Кто лучше меня знал про ту родинку у него на теле? Должно быть, она до нее дотронулась. Если да, то и правда, что он мог поделать? Райли — кожа да кости, у него худое, злое лицо и рот, как узкая щелка, и слова из него не вытянешь. Но стоит дотронуться до этой родинки — и делай с мужиком что угодно, и ты ложишься с ним в постель, и его губы набухают; я, бывало, сначала даже отпряну — такие влажные сочные поцелуи, и такое все большое. А если снять с Райли одежду, пахнущую лошадьми, собаками, маслом и землей, если снять одежду, тогда почувствуешь настоящий запах его кожи, так пахнет сердцевина тополиной веточки, когда сломаешь ее и на изломе увидишь коричневую звездочку. Как бы там ни было, у всех у нас есть свои слабые места, и каждый человек должен знать, чего от себя ждать.

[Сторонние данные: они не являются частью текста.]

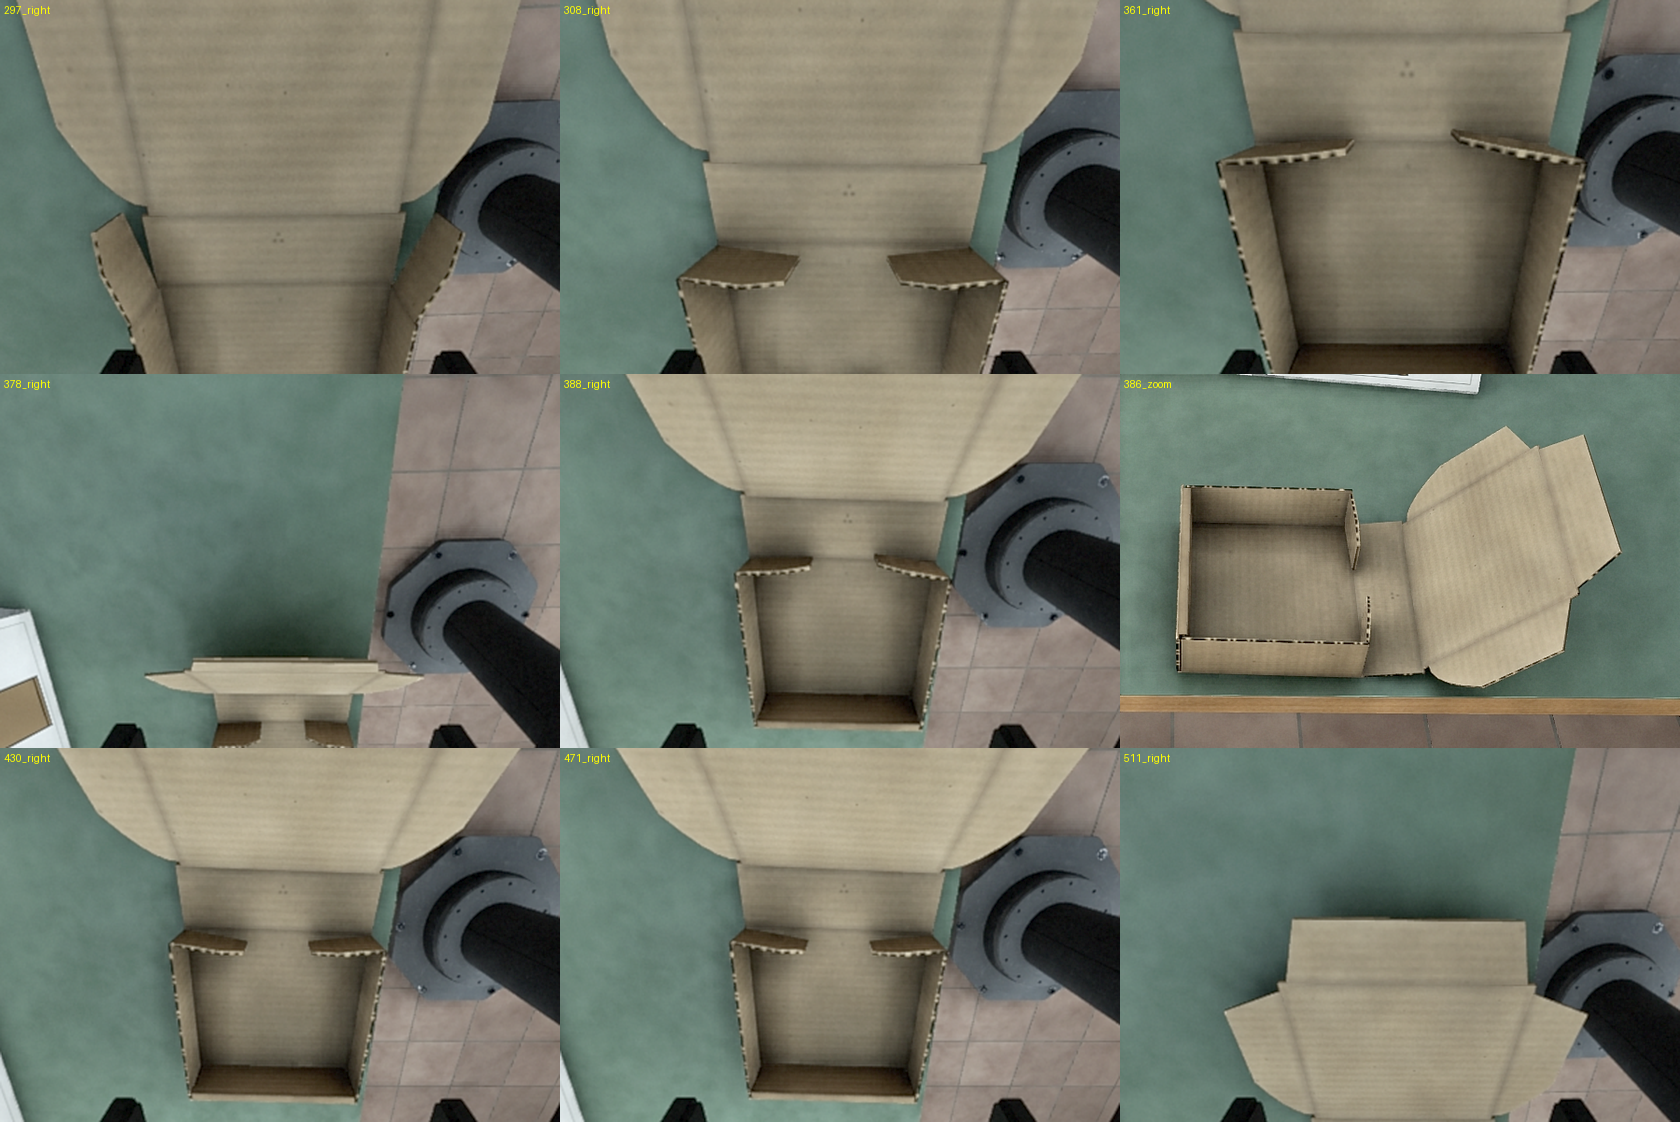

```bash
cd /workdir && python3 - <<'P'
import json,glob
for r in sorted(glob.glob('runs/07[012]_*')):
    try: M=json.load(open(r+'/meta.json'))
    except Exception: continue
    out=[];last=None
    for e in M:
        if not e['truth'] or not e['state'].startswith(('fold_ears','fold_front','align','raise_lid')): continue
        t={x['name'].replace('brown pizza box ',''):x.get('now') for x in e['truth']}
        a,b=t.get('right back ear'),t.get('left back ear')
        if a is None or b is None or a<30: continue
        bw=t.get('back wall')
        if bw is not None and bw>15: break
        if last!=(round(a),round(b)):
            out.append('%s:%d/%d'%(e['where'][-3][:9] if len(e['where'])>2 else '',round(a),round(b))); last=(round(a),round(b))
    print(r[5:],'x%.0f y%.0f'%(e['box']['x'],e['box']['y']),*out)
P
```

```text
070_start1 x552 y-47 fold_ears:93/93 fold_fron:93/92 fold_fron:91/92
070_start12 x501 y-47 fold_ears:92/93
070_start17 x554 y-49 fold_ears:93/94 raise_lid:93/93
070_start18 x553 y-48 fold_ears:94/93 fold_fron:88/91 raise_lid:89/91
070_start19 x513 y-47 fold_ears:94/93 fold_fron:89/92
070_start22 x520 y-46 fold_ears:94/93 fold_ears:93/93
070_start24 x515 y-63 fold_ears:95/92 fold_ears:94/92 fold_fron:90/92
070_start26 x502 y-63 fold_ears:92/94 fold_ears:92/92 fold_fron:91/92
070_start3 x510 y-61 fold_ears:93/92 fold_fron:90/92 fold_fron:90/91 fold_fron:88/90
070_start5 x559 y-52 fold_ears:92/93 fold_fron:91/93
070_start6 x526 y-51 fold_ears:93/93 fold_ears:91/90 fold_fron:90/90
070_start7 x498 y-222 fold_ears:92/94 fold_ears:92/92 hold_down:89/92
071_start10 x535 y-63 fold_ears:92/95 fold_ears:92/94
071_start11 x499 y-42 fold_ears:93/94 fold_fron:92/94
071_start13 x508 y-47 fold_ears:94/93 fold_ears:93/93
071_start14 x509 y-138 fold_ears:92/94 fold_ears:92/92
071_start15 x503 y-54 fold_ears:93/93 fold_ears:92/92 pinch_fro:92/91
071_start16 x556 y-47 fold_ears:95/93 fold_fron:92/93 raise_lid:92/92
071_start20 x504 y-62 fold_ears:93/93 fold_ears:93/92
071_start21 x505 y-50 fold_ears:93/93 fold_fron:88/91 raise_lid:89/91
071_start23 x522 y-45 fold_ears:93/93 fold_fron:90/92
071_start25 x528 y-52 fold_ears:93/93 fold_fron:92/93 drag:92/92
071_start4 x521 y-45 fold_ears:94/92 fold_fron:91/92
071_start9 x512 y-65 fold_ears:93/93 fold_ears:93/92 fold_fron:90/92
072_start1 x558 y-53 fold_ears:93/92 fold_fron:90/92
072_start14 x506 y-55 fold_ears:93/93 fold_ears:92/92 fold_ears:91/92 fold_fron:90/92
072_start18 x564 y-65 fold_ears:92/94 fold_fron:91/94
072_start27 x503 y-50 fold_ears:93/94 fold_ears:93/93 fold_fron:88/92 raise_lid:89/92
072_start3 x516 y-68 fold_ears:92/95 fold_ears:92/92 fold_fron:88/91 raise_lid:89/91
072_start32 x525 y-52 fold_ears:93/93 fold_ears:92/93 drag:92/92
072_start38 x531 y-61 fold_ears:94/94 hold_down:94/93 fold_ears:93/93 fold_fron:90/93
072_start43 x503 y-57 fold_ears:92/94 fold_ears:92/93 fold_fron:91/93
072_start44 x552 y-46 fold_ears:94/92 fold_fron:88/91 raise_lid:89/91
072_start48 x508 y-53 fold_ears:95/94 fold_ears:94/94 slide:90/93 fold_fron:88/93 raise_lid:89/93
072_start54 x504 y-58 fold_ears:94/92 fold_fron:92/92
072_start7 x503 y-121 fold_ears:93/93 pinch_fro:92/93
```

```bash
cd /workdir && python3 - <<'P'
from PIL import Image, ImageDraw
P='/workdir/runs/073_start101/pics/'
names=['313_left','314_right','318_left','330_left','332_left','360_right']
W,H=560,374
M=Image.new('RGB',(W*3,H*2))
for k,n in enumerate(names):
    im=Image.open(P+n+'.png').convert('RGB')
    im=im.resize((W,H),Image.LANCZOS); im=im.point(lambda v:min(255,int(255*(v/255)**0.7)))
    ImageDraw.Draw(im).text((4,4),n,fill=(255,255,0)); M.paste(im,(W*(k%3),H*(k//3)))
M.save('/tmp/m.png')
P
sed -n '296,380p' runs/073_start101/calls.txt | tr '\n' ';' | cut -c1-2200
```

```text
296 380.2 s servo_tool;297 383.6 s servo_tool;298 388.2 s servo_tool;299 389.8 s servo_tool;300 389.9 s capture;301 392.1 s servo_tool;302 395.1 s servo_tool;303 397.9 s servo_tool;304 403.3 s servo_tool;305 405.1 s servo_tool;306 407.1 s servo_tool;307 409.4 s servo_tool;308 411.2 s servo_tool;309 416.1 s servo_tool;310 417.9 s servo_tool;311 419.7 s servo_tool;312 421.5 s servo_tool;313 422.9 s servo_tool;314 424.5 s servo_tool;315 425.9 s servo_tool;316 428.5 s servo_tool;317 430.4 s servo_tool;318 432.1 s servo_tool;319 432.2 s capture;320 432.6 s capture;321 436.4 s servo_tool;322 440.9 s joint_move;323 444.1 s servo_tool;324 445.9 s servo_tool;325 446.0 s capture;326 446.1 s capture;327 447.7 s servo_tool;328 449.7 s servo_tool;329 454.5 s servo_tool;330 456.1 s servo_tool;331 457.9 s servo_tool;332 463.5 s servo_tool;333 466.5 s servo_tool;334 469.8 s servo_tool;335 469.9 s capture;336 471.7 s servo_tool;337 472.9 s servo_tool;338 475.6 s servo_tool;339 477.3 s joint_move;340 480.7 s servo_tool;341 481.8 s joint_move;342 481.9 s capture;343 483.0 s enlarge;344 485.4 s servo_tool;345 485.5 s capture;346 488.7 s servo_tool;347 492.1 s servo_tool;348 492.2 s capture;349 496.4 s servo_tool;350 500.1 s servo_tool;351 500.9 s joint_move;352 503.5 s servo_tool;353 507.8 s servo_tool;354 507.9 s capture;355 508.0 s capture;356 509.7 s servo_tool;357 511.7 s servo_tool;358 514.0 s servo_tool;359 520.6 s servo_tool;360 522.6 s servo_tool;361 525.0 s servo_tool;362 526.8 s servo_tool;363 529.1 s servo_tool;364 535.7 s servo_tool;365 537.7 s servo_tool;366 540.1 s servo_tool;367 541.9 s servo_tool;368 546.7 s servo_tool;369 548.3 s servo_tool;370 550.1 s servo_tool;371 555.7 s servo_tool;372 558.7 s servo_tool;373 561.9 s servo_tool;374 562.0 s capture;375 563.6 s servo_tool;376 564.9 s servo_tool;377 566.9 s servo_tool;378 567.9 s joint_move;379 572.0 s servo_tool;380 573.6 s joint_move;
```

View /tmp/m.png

За девять лет семейной жизни у нас был только один отпуск — мы ездили в Орегон, к моему брату. Стояли на скалистом берегу и смотрели, как накатывают валы. Холод, туман, и никого, кроме нас. Уже сгустились сумерки, и волны удерживали свет, как будто источник его был под водой. Заикающиеся вспышки предупреждали корабли об опасности. Я сказала Райли: вот что нам надо бы завести в Вайоминге — маяки. Он возразил: нет, лучше — стену вокруг всего штата, а на ней вышки с пулеметами.

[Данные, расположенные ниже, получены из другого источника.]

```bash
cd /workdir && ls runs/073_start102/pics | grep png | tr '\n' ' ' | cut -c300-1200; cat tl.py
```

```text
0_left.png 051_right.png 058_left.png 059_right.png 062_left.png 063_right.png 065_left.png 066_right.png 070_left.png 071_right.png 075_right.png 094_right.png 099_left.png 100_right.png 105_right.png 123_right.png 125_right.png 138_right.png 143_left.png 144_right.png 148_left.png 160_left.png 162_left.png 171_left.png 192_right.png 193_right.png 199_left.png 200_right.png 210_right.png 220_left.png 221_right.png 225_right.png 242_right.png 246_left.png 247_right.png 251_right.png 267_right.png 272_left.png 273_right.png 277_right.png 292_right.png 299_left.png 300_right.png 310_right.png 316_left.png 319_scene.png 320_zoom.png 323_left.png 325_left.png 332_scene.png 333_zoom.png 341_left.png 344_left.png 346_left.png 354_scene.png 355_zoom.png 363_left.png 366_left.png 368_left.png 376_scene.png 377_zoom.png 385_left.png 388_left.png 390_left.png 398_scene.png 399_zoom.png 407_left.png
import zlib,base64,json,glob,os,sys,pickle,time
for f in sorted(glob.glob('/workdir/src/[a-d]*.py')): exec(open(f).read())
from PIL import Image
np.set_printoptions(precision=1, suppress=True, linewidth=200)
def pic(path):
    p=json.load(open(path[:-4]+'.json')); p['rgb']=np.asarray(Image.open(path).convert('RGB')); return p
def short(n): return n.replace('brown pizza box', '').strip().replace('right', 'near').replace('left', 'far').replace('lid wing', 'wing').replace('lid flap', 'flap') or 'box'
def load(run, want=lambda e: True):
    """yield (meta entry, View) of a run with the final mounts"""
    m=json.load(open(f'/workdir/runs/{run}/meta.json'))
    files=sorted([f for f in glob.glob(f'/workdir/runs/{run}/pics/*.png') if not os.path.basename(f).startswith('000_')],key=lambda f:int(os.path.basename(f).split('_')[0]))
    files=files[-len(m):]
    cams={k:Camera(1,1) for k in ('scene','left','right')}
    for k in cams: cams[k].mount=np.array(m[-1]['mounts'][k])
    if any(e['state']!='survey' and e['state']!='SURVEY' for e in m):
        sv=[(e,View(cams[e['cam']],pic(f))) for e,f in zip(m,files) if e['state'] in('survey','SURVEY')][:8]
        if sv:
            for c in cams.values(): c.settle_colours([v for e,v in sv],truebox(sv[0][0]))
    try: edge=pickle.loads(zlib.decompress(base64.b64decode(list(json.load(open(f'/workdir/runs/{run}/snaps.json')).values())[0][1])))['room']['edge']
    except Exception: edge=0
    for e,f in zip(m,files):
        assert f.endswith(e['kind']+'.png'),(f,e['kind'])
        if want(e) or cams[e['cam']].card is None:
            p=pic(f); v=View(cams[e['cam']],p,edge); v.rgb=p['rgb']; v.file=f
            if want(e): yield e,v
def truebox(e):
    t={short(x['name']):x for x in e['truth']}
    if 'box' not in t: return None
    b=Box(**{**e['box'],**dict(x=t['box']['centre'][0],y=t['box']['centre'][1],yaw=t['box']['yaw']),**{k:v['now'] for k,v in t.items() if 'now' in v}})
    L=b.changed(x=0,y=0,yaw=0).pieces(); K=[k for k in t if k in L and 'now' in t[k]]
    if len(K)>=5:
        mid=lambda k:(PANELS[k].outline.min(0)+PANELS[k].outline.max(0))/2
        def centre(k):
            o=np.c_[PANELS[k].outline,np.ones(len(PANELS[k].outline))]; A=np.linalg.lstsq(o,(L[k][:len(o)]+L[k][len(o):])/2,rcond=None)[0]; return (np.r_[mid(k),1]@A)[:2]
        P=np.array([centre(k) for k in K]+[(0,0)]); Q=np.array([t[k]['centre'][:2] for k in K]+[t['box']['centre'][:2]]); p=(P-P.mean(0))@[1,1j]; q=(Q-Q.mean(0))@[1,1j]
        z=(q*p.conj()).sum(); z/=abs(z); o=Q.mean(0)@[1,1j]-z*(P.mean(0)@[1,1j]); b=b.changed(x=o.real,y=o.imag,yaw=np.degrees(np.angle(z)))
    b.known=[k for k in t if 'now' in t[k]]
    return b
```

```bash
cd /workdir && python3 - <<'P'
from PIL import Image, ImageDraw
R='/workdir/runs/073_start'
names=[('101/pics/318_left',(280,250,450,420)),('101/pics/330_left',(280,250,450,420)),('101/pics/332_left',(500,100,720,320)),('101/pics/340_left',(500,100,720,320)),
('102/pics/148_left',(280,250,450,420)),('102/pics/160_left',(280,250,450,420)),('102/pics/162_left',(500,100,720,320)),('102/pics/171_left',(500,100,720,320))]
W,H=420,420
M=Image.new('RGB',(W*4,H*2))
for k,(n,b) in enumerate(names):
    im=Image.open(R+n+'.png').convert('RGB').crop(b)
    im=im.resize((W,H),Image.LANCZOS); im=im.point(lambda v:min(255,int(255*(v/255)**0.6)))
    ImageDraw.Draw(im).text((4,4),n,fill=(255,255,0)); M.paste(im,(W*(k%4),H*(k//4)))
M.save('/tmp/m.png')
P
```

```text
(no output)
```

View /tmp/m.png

Однажды Джозанна прокатила меня в грузовичке своего брата — тот уехал на несколько дней покупать какие-то запчасти или насосы. Это была настоящая берлога: парочка брелоков, висевших над передним сиденьем; цепочка; видавшая виды шляпа на полу; потрепанная куртка Кархарт; штук семь-восемь драных перчаток; собачья шерсть; пыль; пустые пивные банки; пистолет «30–60» у заднего окна; на сиденье, между нами, — клубок проволоки и веревок; куча нераспечатанных почтовых конвертов и еще «Руджер Блэкхоук» 44-го калибра, наполовину торчащий из кобуры. Честно говоря, я в этом грузовике сразу заскучала по дому. Сказала, что, похоже, ее брат вооружен до зубов, а Джозанна засмеялась и ответила, что «Блэкхоук» — ее, собственный, что она раньше держала его у себя в машине, в отделении для перчаток, а недавно пришлось вернуть пистолет в магазин из-за какой-то неполадки с компрессией, которую так и не смогли устранить, а на сиденье она его потом положила, чтобы не забыть взять, когда брат поедет обратно.
В тот год было модно завивать длинные волосы мелким бесом и носить распущенными: в этом облаке лица женщин казались узкими и особенно беззащитными. Волосы Палмы были неоново-оранжевые, а брови — выщипаны дугой. Глаза широко расставлены, под глазами круги, кожа как будто воспаленная. Она жила с дочкой — печальной девочкой лет десяти-одиннадцати, со скорбной мордашкой и прямыми каштановыми волосами, такими, какие были бы у самой Палмы, если бы она их оставила в покое.
У второй, Рут, был темный пушок над верхней губой, а летом из подмышек торчала жесткая щетина. Дважды в месяц она платила сорок пять долларов, чтобы вывести растительность на ногах. И смех у нее был могучий, прямо как у мужика.